Tuesday 10 February 2009

Tuesday 10th February 09

I cycled down to school with our youngest son as the roads were clear, and came back to get going with the large pile of washing up. Then jarred up some dried fruit and did emails, and before lunch took three wheelbarrows-worth of split logs down to the covered logpile, and did a good job of building a couple of self-supporting walls. It's like a jigsaw... there's definitely ways which the different shapes will fit snugly together.. and plenty which will result in the stack falling over. I love doing it!

Lunch was lovely, apart from seeing the distressing scenes over in Australia with the Bushfires destroying so many lives, livelihoods and homes. We should, however, expect more of this as the climate shifts and we experience more droughts and extreme weather. It's not going to be easy.

After lunch I got a phone call from a TV producer up in Middlesborough looking for a 'Freegan' to interview. Spent at least half an hour talking to him about the various ways in which I live cheaply, get things for free, collect aluminium cans and occasional scrap metal and sell it, use the LETS and Freecycle networks, and give stuff for free too, such as composting advice, and many hours voluntary work with a plethora of local groups, and more. It looks like I'll be going up to Middlesborough next week, but nothing's been agreed yet.

I collected our son from school, on the way delivering 5 litres of Ecover Clothes Washing Liquid to one of our friends who participates in our Food Co-op.

I did a final (hahahahaha) load of chainsawing and wooding in the front... and finished the current pile! Just gives more space to put more there....

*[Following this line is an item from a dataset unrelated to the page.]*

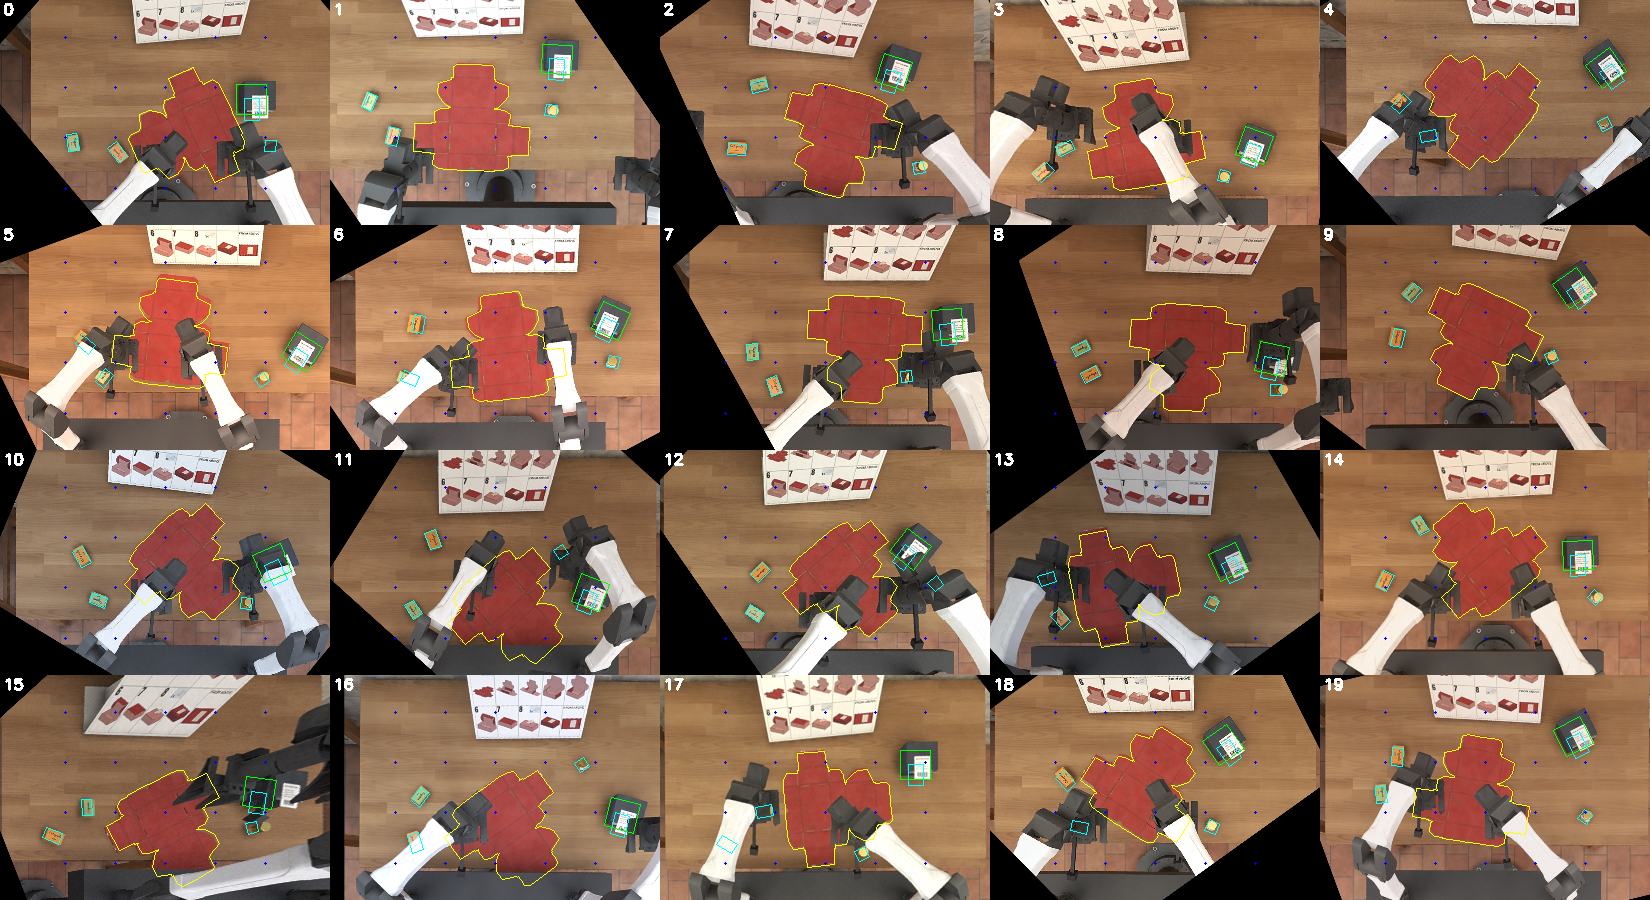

Ben came round as our eldest had emailed him asking for help with accessing the games bought a few days ago... they aren't loading and neither son knows why. Ben, however, arrived with a large polystyrene box and asked us if we'd like a 'science treat'? Well, we're all up for some science fun... so he opened the box and revealed a thick layer of 'dry ice' chunks at the bottom. This had arrived with a delivery of chemicals to the place he works, and the dry ice was surplus to requirements. Dry ice is frozen solid carbon dioxide, which keeps the temperature of the inside of the container at about -100 degrees Celsius. He showed us several tricks... including putting some pellets of dry ice in a glass of warm water, which then proceeds to bubble away and gives off lots of cold water vapour which looks like smoke or steam flowing out of the glass and down the sides. This could be modified by adding washing up liquid to the warm water... the large volume of bubbles generated can be popped, releasing the smoke-like water vapour. I found some balloons, held the nozzle open wide and slipped a pellet of dry ice into the balloon, and tied it to seal the initially flaccid balloon. As the ice sublimes (changes from solid direct to gas) the balloon inflates, as solid CO2 takes much less space than the same weight of gaseous CO2.

After all this fun, Ben tried to fix the computer problem... the boys computer might need a new graphics card. Ben left with a job-lot of lychees and two banana and chocolate chip buns which Gill made yesterday.

Gill did one of the best evening meals I've had for quite a while. We had a leek and potato soup which was delicious, and she used up some macaroni/cauliflower cheese and some tomato/onion pizza topping by putting the pasta in the base of an oven-proof dish, then a layer of sliced mushrooms, then a layer of tomato stuff, then a layer of wholemeal breadcrumbs and grated carrot, topped with small halved tomatoes and grated goats' cheese... and baked this. Absolutely Fantastic!

I then went to the Hull Road Ward Committee, chaired by the elected Councillors. A good presentation from the NHS Trust, and discussion about the Ward Committee budget and where it should be spent. I did a short presentation about the Planning Panel work, and there was an 'election' where those who wanted to be on the Panel were given the nod by the citizens present. We got three new members and lost two. I remain the Clerk, a role I am now happy with.

Home soon after 9pm, watched Horizon on dreams. I spent a couple of hours shelling the remaining lychees, then liquidizing the flesh, added 10 bananas, re-liquidized, pushed through a sieve and carefully placed the fragrant liquid in a baking tray balanced on the stove. Within a couple of days, this will be well on the way to being wonderful fruit leather.